I was completely floored. The first night after my surgery I was standing, the next day I was using a walker without pain, and I was home the day after that.
With three torn ligaments and no cartilage left in his right knee, 49-year-old Rick Litavis of Hopkinton, MA, had two options – continue to live in pain and suffer through sleepless nights, or get a knee replacement.
Rick was ready for relief.
And thanks to the expertise of one of the country’s leading orthopedic programs and an innovative approach to improving knee replacements, Rick was not only pain-free within days after his January 2013 operation, but also walking and biking within weeks.
“I was completely floored,” says Rick. “The first night after my surgery I was standing, the next day I was using a walker without pain, and I was home the day after that.”
After playing football at Northeastern University, Rick continued to play competitive, high-impact sports throughout his 20s and 30s. But such a lifestyle also comes with risks, as Rick has severely injured his right knee several times.
Those mounting knee injuries led to increasing pain, decreasing physical activity, and sleeplessness. The lack of sleep, in turn, sapped his motivation and energy.
When he was ready for help, Rick turned to orthopedic surgeon Thomas Thornhill, MD, the same physician who had replaced both of his father’s knees during a single operation several years before. But what Rick didn’t fully realize at the time was that he wasn’t only going to benefit from the expertise of Dr. Thornhill and his team, but also from a new approach to improving knee replacement outcomes.
The Department of Orthopaedic Surgery developed a Care Improvement Team to define and establish new and improved knee replacement processes. The team has not only conducted extensive research to determine which practices improve outcomes, but also has worked hard to ensure that these best practices are adopted and applied consistently by every member of the care team – and that includes Rick.
The care team starts by emphasizing patient education – helping patients prepare mentally and physically for the procedure – and making sure that patients know that they are an important part of the team. By adhering to best practices on their end (e.g., proper nutrition and exercise), patients can contribute significantly to improving their recovery.
On the day of the surgery, one of the most significant procedural changes could be observed right before Rick’s surgery began. According to the new protocol, Rick was given long-acting pain medication immediately before surgery instead of short-acting pain medications immediately after surgery. Long-acting medications, which can work for up to 12 hours, produce fewer side effects than short-acting medications and provide steady, continuous pain relief for a patient after surgery. Short-acting medications, on the other hand, only provide intermittent relief. Thus, Rick was in minimal pain immediately after surgery – step one to a quicker recovery.
But recovery doesn’t mean relaxation.
The former standard of care was to have a patient’s knee moved for them by a continuous passive motion machine shortly following surgery. Research by the Care Improvement Team, however, has demonstrated that this technique actually increases the amount of pain and slows recovery. The orthopedic surgery team now uses a rehabilitation protocol that literally gets patients back on their feet within hours after surgery.

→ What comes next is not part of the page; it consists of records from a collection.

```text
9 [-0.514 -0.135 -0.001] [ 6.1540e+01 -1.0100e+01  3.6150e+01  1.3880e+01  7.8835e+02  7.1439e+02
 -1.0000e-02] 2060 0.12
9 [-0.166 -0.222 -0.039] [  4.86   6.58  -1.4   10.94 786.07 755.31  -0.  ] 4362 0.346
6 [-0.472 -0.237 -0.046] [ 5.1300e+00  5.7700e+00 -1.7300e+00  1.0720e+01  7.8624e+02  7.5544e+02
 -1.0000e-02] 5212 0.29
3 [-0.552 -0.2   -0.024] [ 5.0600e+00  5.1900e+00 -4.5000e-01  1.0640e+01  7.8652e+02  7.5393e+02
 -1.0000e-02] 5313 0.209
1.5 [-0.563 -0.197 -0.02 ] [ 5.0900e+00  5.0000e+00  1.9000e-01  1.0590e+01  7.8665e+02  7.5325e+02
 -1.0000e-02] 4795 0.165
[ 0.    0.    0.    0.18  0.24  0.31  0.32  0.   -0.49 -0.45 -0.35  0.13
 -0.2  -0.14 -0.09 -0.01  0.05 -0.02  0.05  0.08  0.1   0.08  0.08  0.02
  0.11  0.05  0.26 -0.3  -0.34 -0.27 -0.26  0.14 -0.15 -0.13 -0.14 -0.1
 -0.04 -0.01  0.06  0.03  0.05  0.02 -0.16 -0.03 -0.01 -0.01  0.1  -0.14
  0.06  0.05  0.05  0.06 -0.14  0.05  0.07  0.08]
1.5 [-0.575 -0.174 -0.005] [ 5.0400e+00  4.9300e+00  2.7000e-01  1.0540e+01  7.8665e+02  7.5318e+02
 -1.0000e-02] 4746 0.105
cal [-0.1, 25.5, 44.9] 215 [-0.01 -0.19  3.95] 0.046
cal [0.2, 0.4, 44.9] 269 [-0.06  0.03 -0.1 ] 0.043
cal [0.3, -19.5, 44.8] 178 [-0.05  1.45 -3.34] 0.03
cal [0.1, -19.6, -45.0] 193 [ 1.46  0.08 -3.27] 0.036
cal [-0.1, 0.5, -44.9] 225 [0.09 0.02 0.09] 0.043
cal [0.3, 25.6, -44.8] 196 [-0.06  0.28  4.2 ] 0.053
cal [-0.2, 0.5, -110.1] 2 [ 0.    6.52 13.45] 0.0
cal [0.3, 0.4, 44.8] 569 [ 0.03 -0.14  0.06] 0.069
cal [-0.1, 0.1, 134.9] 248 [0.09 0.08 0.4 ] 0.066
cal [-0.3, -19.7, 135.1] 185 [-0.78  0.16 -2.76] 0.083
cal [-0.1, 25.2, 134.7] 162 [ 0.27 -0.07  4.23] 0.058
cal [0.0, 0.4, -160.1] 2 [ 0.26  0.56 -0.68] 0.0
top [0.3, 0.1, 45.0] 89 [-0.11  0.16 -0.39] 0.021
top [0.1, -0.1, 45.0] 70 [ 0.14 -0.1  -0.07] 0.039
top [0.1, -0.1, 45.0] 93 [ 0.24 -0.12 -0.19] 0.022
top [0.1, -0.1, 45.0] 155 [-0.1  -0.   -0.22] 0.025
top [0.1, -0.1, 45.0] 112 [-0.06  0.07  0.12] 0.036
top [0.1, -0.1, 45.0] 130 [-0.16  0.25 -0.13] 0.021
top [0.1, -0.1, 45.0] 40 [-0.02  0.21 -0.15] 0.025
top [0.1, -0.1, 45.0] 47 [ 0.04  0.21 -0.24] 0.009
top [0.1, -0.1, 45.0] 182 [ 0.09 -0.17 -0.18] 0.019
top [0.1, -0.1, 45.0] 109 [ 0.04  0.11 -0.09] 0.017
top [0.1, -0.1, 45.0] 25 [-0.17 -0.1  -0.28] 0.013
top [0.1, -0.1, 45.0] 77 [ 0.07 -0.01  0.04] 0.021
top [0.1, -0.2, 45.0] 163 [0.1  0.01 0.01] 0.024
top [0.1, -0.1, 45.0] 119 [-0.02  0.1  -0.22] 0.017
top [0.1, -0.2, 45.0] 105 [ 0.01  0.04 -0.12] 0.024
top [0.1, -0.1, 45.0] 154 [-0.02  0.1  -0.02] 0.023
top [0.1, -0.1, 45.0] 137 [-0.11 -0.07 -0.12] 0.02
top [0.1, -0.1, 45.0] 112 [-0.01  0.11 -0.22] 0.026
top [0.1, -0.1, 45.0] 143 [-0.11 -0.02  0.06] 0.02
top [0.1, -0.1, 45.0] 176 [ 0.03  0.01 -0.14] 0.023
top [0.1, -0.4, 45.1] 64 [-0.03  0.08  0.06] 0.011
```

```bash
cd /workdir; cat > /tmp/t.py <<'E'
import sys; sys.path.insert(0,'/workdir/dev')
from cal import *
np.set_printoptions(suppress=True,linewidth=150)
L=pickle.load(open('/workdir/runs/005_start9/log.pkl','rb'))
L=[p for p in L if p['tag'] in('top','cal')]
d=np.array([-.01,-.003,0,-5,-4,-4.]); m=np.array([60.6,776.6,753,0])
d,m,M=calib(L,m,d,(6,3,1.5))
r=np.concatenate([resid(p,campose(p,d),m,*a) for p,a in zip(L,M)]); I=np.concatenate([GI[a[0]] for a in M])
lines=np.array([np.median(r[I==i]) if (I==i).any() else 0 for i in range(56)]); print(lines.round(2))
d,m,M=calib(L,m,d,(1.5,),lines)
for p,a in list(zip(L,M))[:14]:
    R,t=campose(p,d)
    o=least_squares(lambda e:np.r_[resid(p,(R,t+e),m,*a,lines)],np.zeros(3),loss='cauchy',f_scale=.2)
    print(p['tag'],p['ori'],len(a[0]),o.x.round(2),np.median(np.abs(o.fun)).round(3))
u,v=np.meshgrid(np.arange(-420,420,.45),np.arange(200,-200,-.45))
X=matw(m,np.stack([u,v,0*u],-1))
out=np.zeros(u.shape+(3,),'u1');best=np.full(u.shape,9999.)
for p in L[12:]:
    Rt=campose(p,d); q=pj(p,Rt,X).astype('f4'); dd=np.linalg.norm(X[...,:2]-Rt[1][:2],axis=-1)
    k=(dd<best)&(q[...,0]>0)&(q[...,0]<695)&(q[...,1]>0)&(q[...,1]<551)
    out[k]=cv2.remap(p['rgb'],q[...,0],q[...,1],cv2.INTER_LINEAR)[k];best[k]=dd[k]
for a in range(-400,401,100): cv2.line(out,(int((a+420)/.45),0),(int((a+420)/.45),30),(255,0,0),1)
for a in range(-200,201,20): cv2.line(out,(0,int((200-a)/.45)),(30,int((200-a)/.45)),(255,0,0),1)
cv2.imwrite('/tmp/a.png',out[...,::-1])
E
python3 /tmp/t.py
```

Rick stood up on the first night after his surgery. Only days after that, he was participating in active physical therapy, such as flexing his knee, picking his leg up off the floor and onto his bed, and walking.
Rick quickly recognized that getting him moving right away was a priority for the entire medical team – his surgeon, nurses, and physical therapists. They were, according to Rick, persistent, but also supportive.
“Everybody was consistent. Everybody was super friendly. Everybody was a cheerleader,” recalls Rick. “And that positive reinforcement makes you want to get to the next level.”
On the first night after surgery, Rick stood up. Within two days, he was navigating the hospital hallways with the aid of a walker. Now, only months later, Rick, who turned 50 in March, enjoys frequent walks around a local lake with his son and wife and is looking forward to visiting, and trying to keep up with, his daughter at school in New York City. He’s already picked up his golf clubs and hopes to be able to walk 18 holes by the end of the year.
This type of rapid recovery is becoming more important as knee replacement patients are getting to be more like Rick – younger and often still leading active lifestyles. With our new approach, patients can not only look forward to getting out of the hospital quicker with less pain, but they also can expect to get back to their daily activities and jobs quicker. Based on his experience, Rick wonders why a qualified candidate for knee replacement surgery would wait.
“Why torture yourself for 10 more years?” explains Rick. “Why put yourself through pain and aggravation when you can live happily with no pain and do the things that you want to do?”